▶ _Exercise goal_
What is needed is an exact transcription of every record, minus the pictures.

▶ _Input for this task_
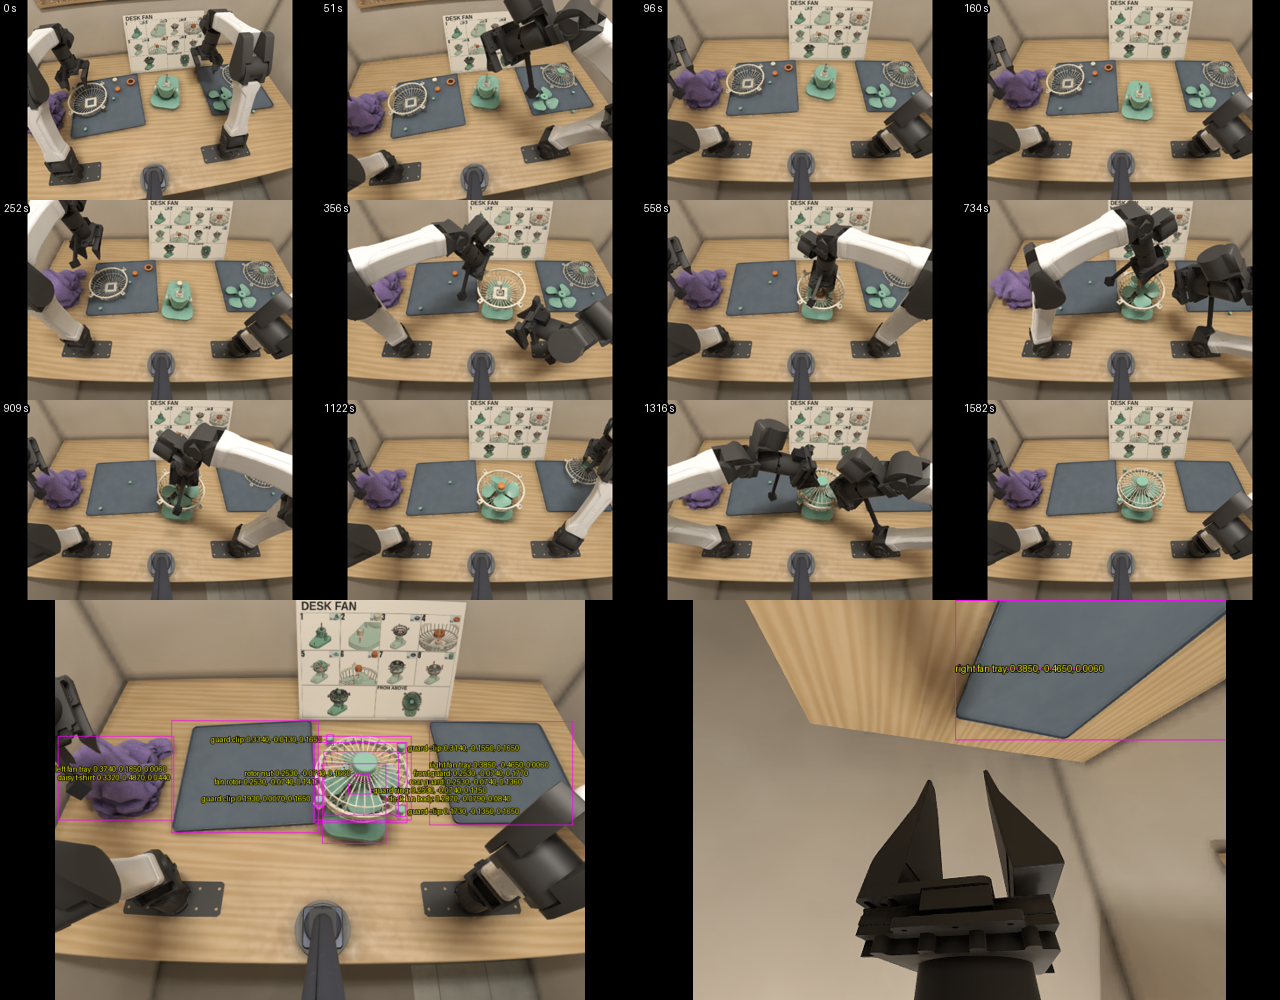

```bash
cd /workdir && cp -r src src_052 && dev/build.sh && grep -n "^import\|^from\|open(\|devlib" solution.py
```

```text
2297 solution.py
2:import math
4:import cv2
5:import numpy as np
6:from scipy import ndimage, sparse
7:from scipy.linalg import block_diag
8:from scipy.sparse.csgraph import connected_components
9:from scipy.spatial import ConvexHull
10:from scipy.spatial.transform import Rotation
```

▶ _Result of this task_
```bash
cd /workdir && cp -r src src_052 && dev/build.sh && grep -n "^import\|^from\|open(\|devlib" solution.py
```

```text
2297 solution.py
2:import math
4:import cv2
5:import numpy as np
6:from scipy import ndimage, sparse
7:from scipy.linalg import block_diag
8:from scipy.sparse.csgraph import connected_components
9:from scipy.spatial import ConvexHull
10:from scipy.spatial.transform import Rotation
```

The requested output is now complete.